The court also found that hot water for the decedent’s apartment was produced by a furnace in the basement of an adjacent building. The equipment to supply and regulate hot water for all the apartments is under the exclusive control of the defendant. The furnace is fired by an oil burner and has a boiler which contains hot water for heating the apartments. A coil system containing cold water runs through the hot water in the boiler, and the water within the coil system is heated by that hot water. The heated water is piped from the coil system through a mixing valve which regulates the *668 temperature of the water, and then the water goes underground by lines to the apartments. The mixing valve is the heart of this domestic hot-water supply system. Its function is to temper the hot water by a mixture of cold water so as to regulate and control the temperature of the hot water before it goes through the pipes to the apartments. A relief or safety valve, placed on the pipe running from the mixing valve, is set at a fixed temperature so that if the temperature of the water exceeds the fixed temperature the safety valve blows off and the water is discharged from the line. When the mixing valve and the safety valve are operating properly, any water heated in excess of the fixed temperature cannot enter the apartments. In 1957, the mixing valve did not function properly. At that time it was dismantled, cleaned and put together again. It is composed entirely of brass and copper. The furnace and the equipment for heating hot water are maintained by men who are neither master plumbers nor journeymen. Training as plumbers is, however, not required to operate, maintain or repair the system. The defendant gave no instructions to its employees as to what the temperature of the hot water should be, nor were the employees ever instructed to test or inspect the hot water at the faucets in the apartments. The safety valve was set at a temperature of 175 degrees Fahrenheit, so that the valve would blow off if the heat of the water exceeded that temperature. In April, 1959, the safety valve blew off, indicating that the water was too hot. At that time, one of the defendant’s maintenance men reduced the temperature of the water in the mixing valve.

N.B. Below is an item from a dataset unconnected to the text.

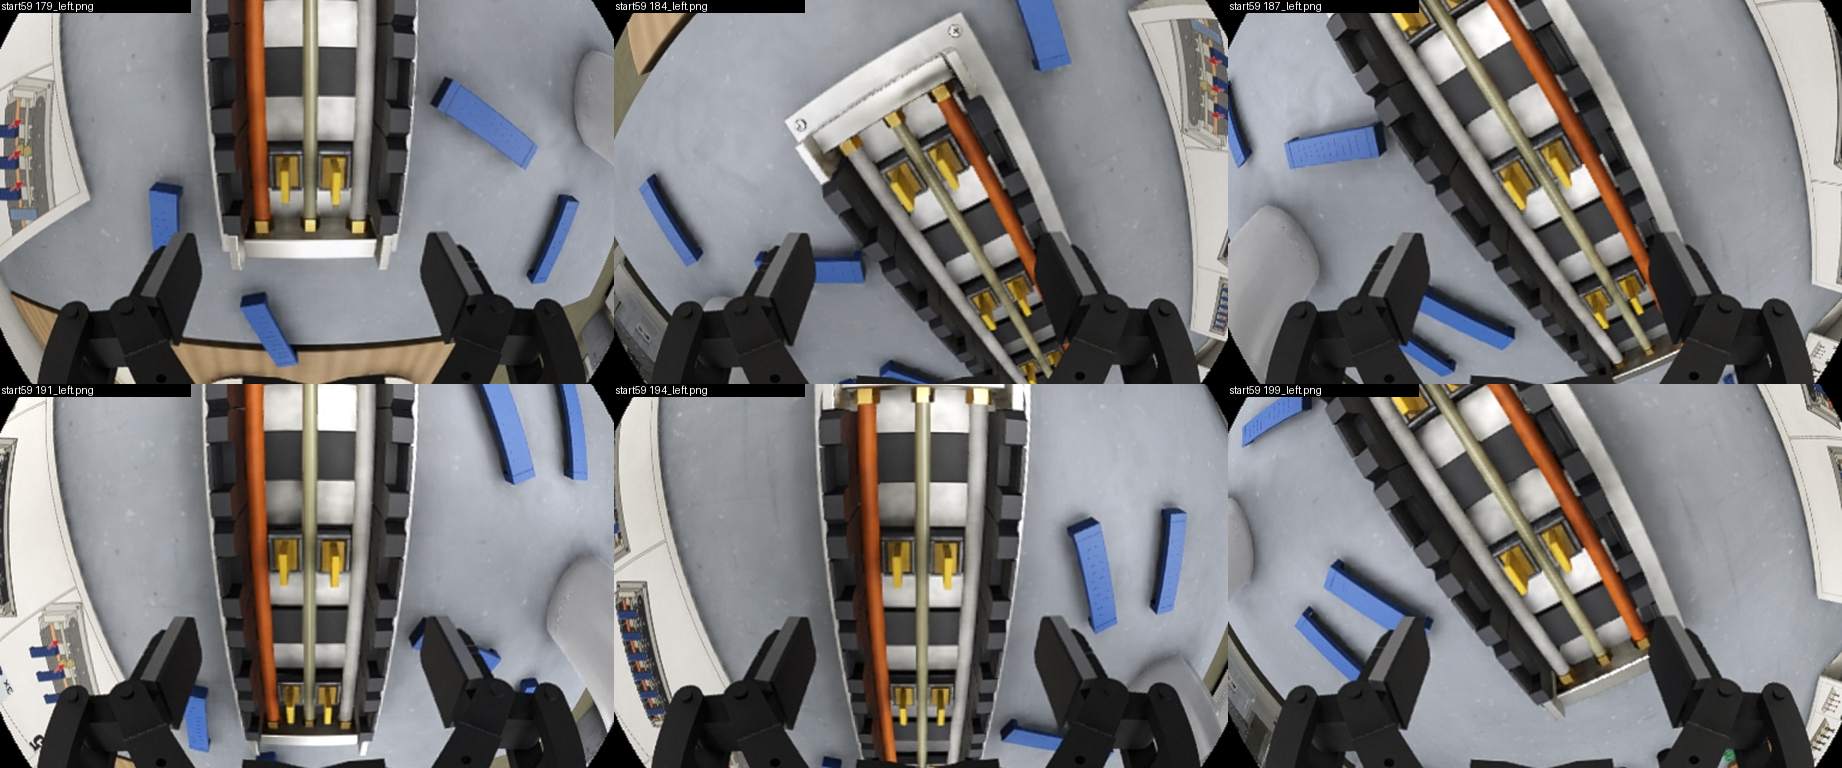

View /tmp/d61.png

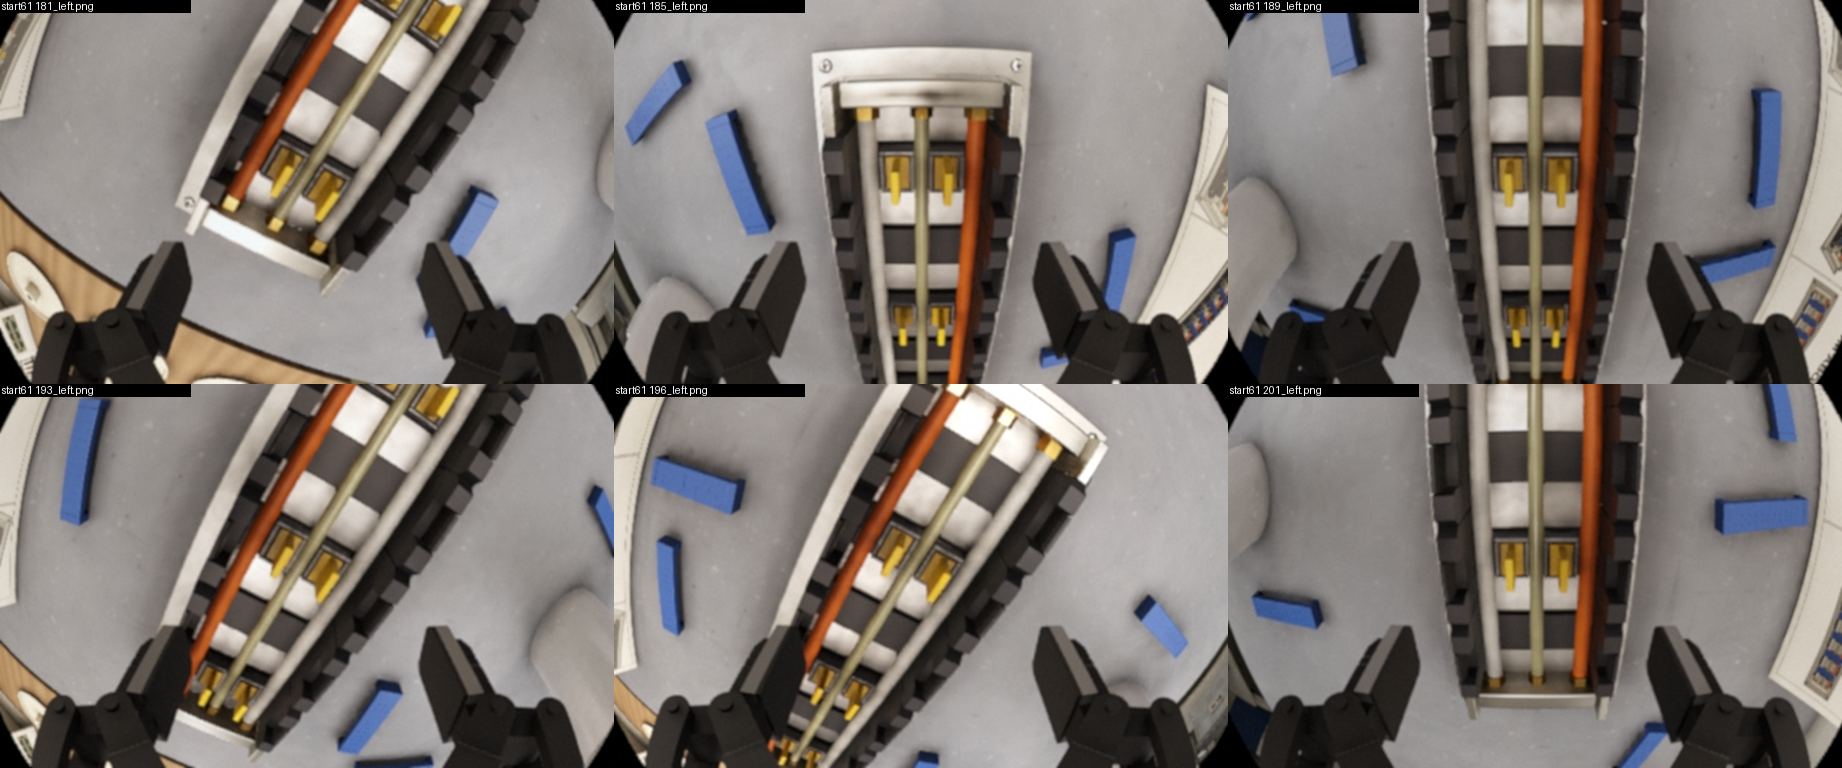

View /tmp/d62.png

The court further found that the hot water furnished to the apartments was maintained at an *669 equal level both before and after May, 1960. Prior to May 25, 1960, no one had been burned by hot water in any of the apartments in the building occupied by the decedent, nor had anyone complained that the hot water was too hot. The temperature of domestic hot water in the average home is kept between 140 and 150 degrees. Where the hot-water heating unit must service a number of families in separate buildings, one of which is from 90 to 100 feet away, as was the case here, a safety-valve setting of 175 degrees is not unreasonable. Hot water at 140 degrees will cause first- and second-degree burns, depending on the sensitivity of the skin of the person and the length of time he is exposed to the hot water. Hot water above 170 degrees will result in third-degree burns. The decedent did not suffer third-degree burns. On the day of the accident, the defendant’s domestic hot-water system was a standard, proper hookup; the piping and connections were in good shape; and everything was in order. The apartment house is a tenement house within the meaning of § 19-342 of the G-eneral Statutes.

The court concluded that the water in the decedent’s apartment was not excessively hot, that the defendant had no notice, either actual or constructive, of any defect in the hot-water system, and that the defendant was not negligent.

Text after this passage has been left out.